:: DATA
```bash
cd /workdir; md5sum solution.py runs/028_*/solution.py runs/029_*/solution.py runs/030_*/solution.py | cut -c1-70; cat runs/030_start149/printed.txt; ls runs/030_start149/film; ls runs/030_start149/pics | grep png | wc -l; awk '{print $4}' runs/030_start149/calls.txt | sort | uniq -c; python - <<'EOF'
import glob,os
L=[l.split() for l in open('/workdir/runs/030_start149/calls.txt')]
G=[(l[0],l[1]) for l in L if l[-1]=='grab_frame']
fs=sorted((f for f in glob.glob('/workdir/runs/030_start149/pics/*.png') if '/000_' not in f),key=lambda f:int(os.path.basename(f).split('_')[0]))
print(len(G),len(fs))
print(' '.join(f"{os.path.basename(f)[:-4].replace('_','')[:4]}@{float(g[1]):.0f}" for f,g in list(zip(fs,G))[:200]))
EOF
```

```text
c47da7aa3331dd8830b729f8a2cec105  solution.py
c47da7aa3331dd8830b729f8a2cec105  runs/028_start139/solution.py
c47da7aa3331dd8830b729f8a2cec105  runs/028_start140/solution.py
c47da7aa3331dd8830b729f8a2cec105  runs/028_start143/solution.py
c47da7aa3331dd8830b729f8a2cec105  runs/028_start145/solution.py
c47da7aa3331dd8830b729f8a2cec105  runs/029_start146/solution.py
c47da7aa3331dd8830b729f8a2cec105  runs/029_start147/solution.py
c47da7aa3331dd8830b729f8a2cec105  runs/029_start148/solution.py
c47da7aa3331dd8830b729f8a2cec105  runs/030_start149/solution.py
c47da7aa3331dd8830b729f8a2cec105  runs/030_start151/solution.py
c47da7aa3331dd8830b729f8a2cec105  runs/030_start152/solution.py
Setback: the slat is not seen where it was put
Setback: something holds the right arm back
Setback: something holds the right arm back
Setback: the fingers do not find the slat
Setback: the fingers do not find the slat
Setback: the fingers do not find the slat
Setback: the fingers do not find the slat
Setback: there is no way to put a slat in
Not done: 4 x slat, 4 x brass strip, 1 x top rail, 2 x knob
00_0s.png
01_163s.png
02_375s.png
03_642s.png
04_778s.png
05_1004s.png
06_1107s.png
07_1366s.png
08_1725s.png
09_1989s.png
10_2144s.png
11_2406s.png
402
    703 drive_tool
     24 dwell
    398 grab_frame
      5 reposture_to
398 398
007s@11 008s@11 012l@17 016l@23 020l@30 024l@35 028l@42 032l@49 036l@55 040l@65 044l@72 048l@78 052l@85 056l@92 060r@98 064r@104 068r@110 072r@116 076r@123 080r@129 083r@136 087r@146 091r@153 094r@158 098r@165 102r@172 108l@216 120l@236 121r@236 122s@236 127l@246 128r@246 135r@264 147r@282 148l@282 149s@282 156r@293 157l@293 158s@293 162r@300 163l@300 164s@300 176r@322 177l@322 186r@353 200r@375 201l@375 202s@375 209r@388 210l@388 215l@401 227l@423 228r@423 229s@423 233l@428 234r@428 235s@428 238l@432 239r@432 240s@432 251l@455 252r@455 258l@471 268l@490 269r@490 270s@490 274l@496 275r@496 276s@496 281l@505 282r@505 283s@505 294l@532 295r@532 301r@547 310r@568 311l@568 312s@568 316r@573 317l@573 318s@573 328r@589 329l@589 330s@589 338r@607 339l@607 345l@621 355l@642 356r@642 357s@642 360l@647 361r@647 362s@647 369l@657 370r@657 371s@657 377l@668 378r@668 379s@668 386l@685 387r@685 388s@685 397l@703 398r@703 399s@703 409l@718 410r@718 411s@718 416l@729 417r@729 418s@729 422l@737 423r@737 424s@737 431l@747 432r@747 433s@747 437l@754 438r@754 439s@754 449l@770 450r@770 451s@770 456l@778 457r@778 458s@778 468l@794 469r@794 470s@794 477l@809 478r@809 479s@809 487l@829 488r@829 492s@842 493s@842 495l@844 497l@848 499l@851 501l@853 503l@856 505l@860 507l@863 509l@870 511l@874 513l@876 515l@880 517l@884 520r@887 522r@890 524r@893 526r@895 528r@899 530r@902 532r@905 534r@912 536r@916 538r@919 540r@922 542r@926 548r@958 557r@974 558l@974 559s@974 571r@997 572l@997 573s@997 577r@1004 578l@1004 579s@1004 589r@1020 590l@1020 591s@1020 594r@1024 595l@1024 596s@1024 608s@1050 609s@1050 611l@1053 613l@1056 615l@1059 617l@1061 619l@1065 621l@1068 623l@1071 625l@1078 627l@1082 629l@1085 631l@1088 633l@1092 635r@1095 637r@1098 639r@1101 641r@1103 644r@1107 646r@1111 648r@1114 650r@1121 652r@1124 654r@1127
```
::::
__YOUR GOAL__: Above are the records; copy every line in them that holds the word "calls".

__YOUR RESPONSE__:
cd /workdir; md5sum solution.py runs/028_*/solution.py runs/029_*/solution.py runs/030_*/solution.py | cut -c1-70; cat runs/030_start149/printed.txt; ls runs/030_start149/film; ls runs/030_start149/pics | grep png | wc -l; awk '{print $4}' runs/030_start149/calls.txt | sort | uniq -c; python - <<'EOF'
L=[l.split() for l in open('/workdir/runs/030_start149/calls.txt')]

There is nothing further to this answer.